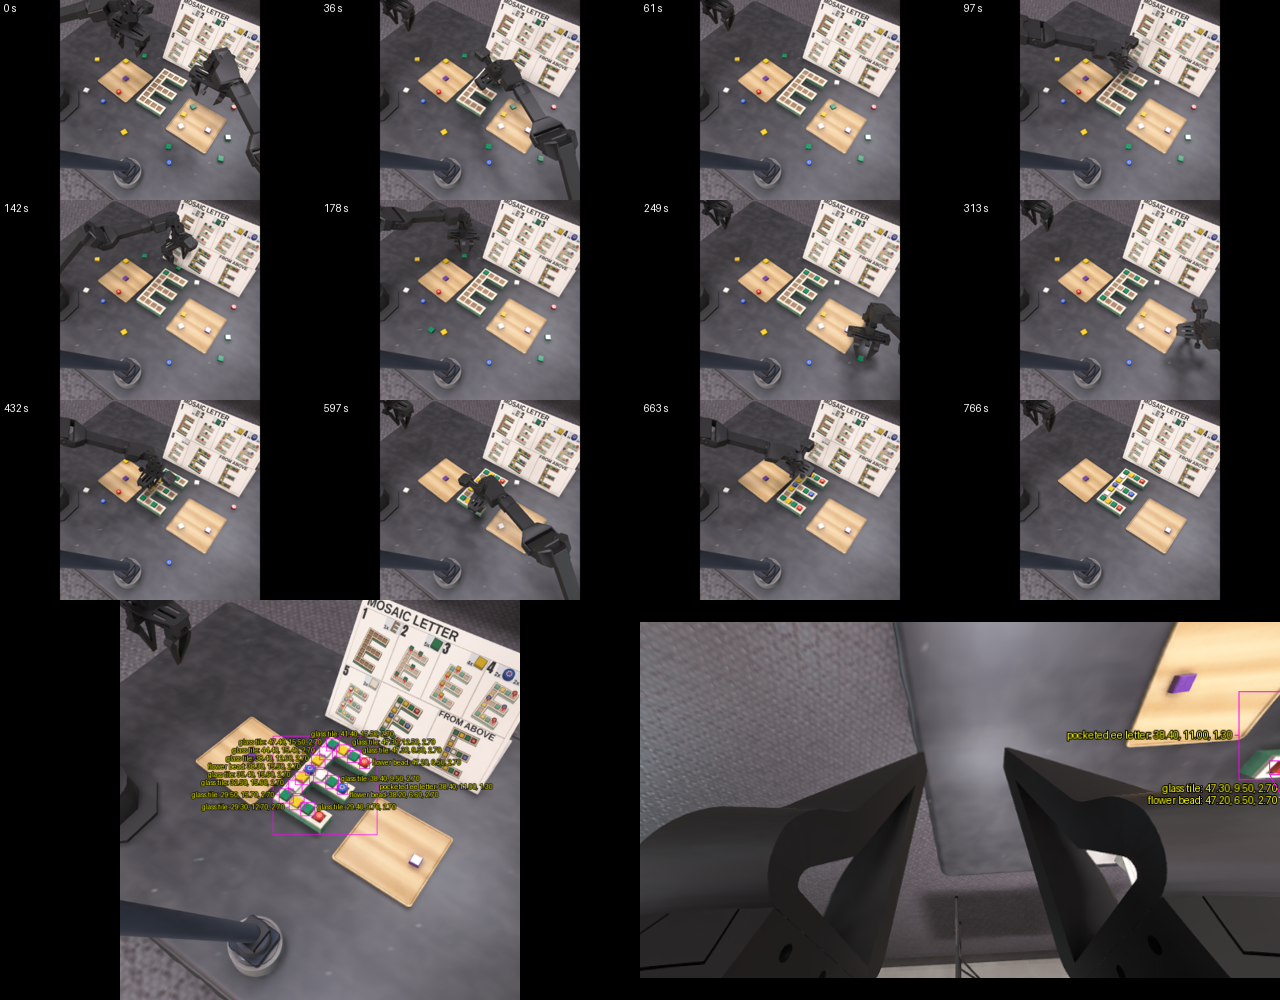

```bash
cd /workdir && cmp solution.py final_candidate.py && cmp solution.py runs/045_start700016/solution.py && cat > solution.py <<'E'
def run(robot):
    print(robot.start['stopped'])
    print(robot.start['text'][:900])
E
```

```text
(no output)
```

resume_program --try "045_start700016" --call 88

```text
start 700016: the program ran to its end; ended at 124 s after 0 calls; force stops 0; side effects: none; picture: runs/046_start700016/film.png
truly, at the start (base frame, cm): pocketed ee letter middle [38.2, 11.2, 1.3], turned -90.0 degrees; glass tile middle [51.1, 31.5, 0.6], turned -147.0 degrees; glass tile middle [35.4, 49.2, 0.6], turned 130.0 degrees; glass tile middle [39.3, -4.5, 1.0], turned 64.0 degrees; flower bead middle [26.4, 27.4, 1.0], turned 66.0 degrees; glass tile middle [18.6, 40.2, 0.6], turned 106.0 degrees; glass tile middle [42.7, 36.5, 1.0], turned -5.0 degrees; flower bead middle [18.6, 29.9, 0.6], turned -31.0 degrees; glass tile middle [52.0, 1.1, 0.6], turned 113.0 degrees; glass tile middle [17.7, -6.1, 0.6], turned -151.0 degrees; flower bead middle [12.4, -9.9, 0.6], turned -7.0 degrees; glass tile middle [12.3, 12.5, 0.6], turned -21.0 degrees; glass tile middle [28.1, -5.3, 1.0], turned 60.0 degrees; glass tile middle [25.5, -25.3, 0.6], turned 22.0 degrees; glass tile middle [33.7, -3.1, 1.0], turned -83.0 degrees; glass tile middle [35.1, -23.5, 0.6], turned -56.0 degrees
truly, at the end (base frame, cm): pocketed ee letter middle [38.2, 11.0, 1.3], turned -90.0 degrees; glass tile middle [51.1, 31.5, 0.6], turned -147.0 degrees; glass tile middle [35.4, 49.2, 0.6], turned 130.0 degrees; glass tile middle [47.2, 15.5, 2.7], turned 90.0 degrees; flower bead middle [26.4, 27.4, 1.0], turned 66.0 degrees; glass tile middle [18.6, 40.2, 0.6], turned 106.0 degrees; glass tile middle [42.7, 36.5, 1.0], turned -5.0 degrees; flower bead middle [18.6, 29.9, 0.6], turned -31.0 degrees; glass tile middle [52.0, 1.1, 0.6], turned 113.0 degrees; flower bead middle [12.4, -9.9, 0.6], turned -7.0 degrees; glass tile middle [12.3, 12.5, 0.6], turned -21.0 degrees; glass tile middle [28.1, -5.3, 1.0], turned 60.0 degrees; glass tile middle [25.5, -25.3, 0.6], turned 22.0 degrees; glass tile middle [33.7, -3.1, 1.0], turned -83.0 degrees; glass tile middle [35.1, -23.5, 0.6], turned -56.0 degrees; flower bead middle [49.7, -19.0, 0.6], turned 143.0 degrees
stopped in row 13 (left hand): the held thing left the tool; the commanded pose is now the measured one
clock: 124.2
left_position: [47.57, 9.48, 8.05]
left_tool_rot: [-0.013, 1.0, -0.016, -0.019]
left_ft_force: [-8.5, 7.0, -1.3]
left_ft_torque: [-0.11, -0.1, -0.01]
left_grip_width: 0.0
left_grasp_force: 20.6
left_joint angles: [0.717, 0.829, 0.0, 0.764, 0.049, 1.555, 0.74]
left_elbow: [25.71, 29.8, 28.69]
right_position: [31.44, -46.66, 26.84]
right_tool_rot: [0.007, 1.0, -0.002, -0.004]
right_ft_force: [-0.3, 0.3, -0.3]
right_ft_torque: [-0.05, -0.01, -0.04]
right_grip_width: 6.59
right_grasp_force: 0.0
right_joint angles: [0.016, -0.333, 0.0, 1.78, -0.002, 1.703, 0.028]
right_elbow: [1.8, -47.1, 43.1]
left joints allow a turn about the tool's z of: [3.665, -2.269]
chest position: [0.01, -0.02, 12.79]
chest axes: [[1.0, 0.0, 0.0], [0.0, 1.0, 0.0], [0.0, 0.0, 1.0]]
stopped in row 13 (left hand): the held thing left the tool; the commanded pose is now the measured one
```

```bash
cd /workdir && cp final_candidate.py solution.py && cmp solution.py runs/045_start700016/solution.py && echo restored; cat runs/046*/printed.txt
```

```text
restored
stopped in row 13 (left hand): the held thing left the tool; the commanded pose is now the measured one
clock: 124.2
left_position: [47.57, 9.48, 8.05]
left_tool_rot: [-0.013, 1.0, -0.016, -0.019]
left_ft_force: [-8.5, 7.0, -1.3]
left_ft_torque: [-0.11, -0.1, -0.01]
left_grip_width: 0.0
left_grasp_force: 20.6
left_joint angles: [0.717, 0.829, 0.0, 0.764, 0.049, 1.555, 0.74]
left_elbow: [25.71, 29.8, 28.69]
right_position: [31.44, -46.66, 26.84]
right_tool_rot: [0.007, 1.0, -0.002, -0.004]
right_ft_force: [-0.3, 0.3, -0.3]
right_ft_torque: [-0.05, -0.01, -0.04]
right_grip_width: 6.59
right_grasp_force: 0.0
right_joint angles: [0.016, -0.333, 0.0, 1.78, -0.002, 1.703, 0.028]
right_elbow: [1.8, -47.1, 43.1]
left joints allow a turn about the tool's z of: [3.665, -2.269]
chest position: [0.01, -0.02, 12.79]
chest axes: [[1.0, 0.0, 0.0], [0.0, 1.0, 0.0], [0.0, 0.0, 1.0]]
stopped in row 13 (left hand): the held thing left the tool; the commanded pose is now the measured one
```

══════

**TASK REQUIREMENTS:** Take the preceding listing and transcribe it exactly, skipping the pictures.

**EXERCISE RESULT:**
```bash
cd /workdir && cmp solution.py final_candidate.py && cmp solution.py runs/045_start700016/solution.py && cat > solution.py <<'E'
def run(robot):
    print(robot.start['stopped'])
    print(robot.start['text'][:900])
E
```

```text
(no output)
```

resume_program --try "045_start700016" --call 88

```text
start 700016: the program ran to its end; ended at 124 s after 0 calls; force stops 0; side effects: none; picture: runs/046_start700016/film.png
truly, at the start (base frame, cm): pocketed ee letter middle [38.2, 11.2, 1.3], turned -90.0 degrees; glass tile middle [51.1, 31.5, 0.6], turned -147.0 degrees; glass tile middle [35.4, 49.2, 0.6], turned 130.0 degrees; glass tile middle [39.3, -4.5, 1.0], turned 64.0 degrees; flower bead middle [26.4, 27.4, 1.0], turned 66.0 degrees; glass tile middle [18.6, 40.2, 0.6], turned 106.0 degrees; glass tile middle [42.7, 36.5, 1.0], turned -5.0 degrees; flower bead middle [18.6, 29.9, 0.6], turned -31.0 degrees; glass tile middle [52.0, 1.1, 0.6], turned 113.0 degrees; glass tile middle [17.7, -6.1, 0.6], turned -151.0 degrees; flower bead middle [12.4, -9.9, 0.6], turned -7.0 degrees; glass tile middle [12.3, 12.5, 0.6], turned -21.0 degrees; glass tile middle [28.1, -5.3, 1.0], turned 60.0 degrees; glass tile middle [25.5, -25.3, 0.6], turned 22.0 degrees; glass tile middle [33.7, -3.1, 1.0], turned -83.0 degrees; glass tile middle [35.1, -23.5, 0.6], turned -56.0 degrees
truly, at the end (base frame, cm): pocketed ee letter middle [38.2, 11.0, 1.3], turned -90.0 degrees; glass tile middle [51.1, 31.5, 0.6], turned -147.0 degrees; glass tile middle [35.4, 49.2, 0.6], turned 130.0 degrees; glass tile middle [47.2, 15.5, 2.7], turned 90.0 degrees; flower bead middle [26.4, 27.4, 1.0], turned 66.0 degrees; glass tile middle [18.6, 40.2, 0.6], turned 106.0 degrees; glass tile middle [42.7, 36.5, 1.0], turned -5.0 degrees; flower bead middle [18.6, 29.9, 0.6], turned -31.0 degrees; glass tile middle [52.0, 1.1, 0.6], turned 113.0 degrees; flower bead middle [12.4, -9.9, 0.6], turned -7.0 degrees; glass tile middle [12.3, 12.5, 0.6], turned -21.0 degrees; glass tile middle [28.1, -5.3, 1.0], turned 60.0 degrees; glass tile middle [25.5, -25.3, 0.6], turned 22.0 degrees; glass tile middle [33.7, -3.1, 1.0], turned -83.0 degrees; glass tile middle [35.1, -23.5, 0.6], turned -56.0 degrees; flower bead middle [49.7, -19.0, 0.6], turned 143.0 degrees
stopped in row 13 (left hand): the held thing left the tool; the commanded pose is now the measured one
clock: 124.2
left_position: [47.57, 9.48, 8.05]
left_tool_rot: [-0.013, 1.0, -0.016, -0.019]
left_ft_force: [-8.5, 7.0, -1.3]
left_ft_torque: [-0.11, -0.1, -0.01]
left_grip_width: 0.0
left_grasp_force: 20.6
left_joint angles: [0.717, 0.829, 0.0, 0.764, 0.049, 1.555, 0.74]
left_elbow: [25.71, 29.8, 28.69]
right_position: [31.44, -46.66, 26.84]
right_tool_rot: [0.007, 1.0, -0.002, -0.004]
right_ft_force: [-0.3, 0.3, -0.3]
right_ft_torque: [-0.05, -0.01, -0.04]
right_grip_width: 6.59
right_grasp_force: 0.0
right_joint angles: [0.016, -0.333, 0.0, 1.78, -0.002, 1.703, 0.028]
right_elbow: [1.8, -47.1, 43.1]
left joints allow a turn about the tool's z of: [3.665, -2.269]
chest position: [0.01, -0.02, 12.79]
chest axes: [[1.0, 0.0, 0.0], [0.0, 1.0, 0.0], [0.0, 0.0, 1.0]]
stopped in row 13 (left hand): the held thing left the tool; the commanded pose is now the measured one
```

```bash
cd /workdir && cp final_candidate.py solution.py && cmp solution.py runs/045_start700016/solution.py && echo restored; cat runs/046*/printed.txt
```

```text
restored
stopped in row 13 (left hand): the held thing left the tool; the commanded pose is now the measured one
clock: 124.2
left_position: [47.57, 9.48, 8.05]
left_tool_rot: [-0.013, 1.0, -0.016, -0.019]
left_ft_force: [-8.5, 7.0, -1.3]
left_ft_torque: [-0.11, -0.1, -0.01]
left_grip_width: 0.0
left_grasp_force: 20.6
left_joint angles: [0.717, 0.829, 0.0, 0.764, 0.049, 1.555, 0.74]
left_elbow: [25.71, 29.8, 28.69]
right_position: [31.44, -46.66, 26.84]
right_tool_rot: [0.007, 1.0, -0.002, -0.004]
right_ft_force: [-0.3, 0.3, -0.3]
right_ft_torque: [-0.05, -0.01, -0.04]
right_grip_width: 6.59
right_grasp_force: 0.0
right_joint angles: [0.016, -0.333, 0.0, 1.78, -0.002, 1.703, 0.028]
right_elbow: [1.8, -47.1, 43.1]
left joints allow a turn about the tool's z of: [3.665, -2.269]
chest position: [0.01, -0.02, 12.79]
chest axes: [[1.0, 0.0, 0.0], [0.0, 1.0, 0.0], [0.0, 0.0, 1.0]]
stopped in row 13 (left hand): the held thing left the tool; the commanded pose is now the measured one
```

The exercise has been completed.